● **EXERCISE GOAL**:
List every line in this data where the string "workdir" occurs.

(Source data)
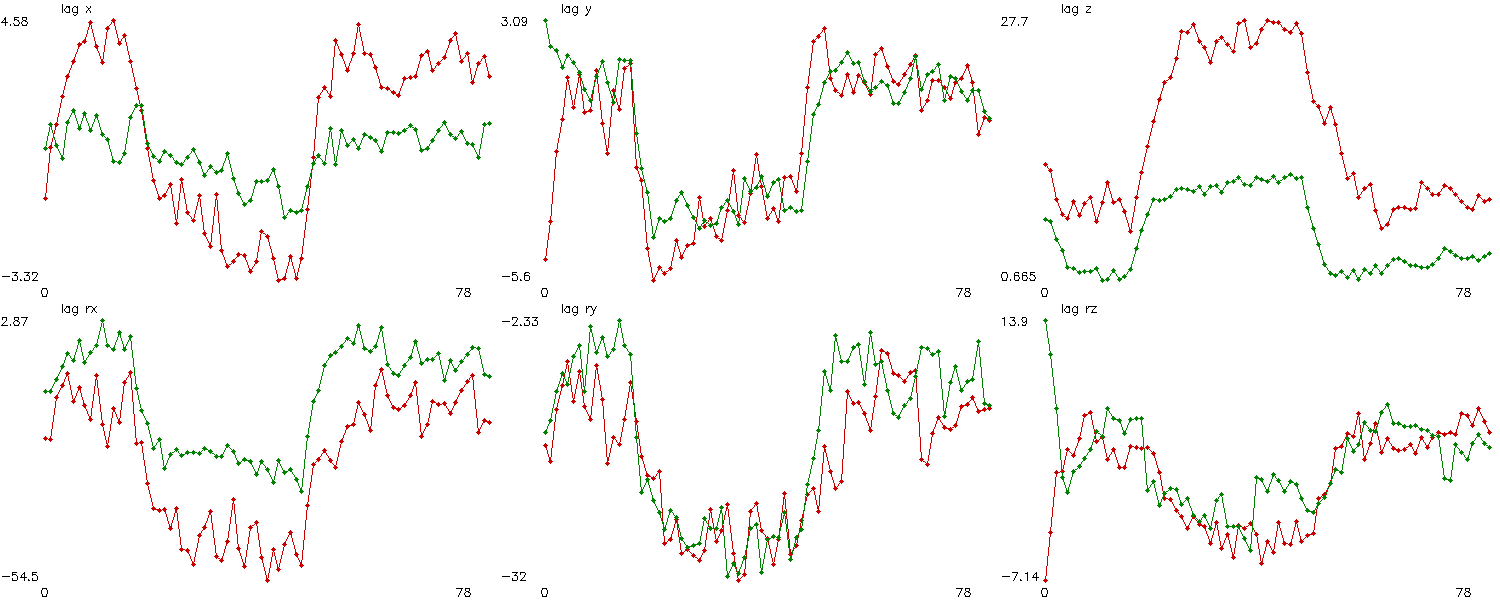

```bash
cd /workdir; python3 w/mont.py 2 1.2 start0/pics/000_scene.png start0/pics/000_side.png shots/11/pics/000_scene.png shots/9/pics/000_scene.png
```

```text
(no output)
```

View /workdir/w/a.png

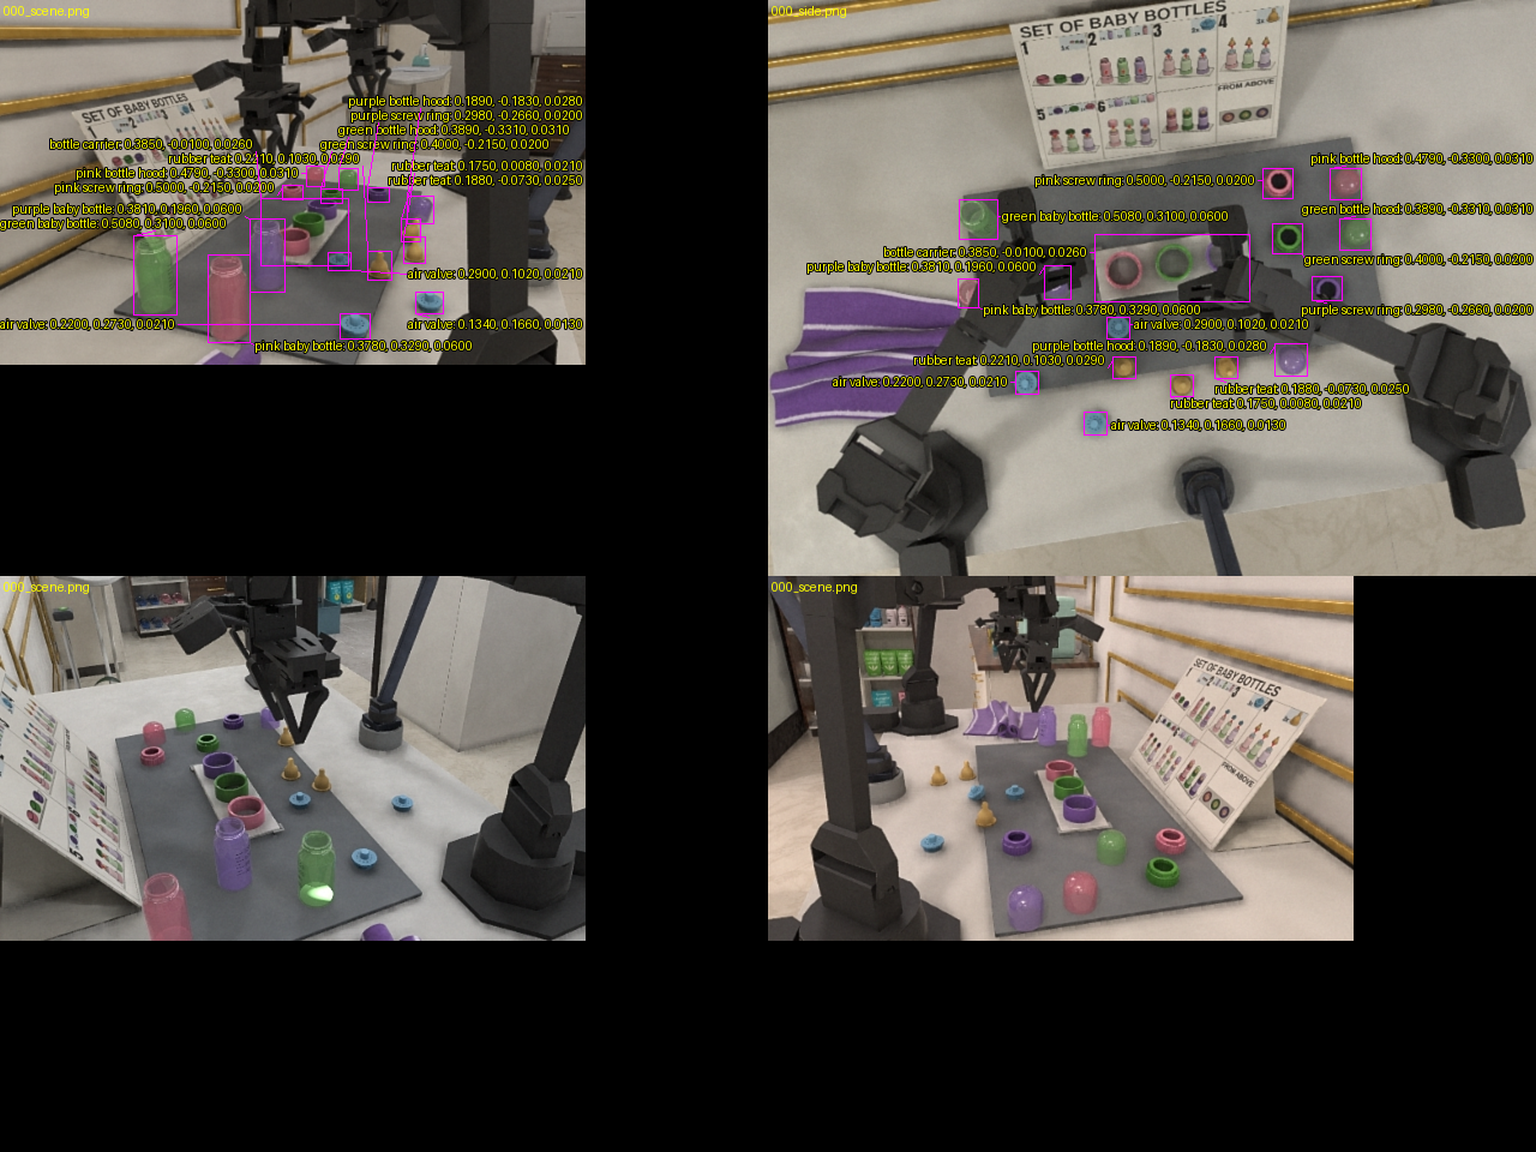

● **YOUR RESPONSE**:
cd /workdir; python3 w/mont.py 2 1.2 start0/pics/000_scene.png start0/pics/000_side.png shots/11/pics/000_scene.png shots/9/pics/000_scene.png
View /workdir/w/a.png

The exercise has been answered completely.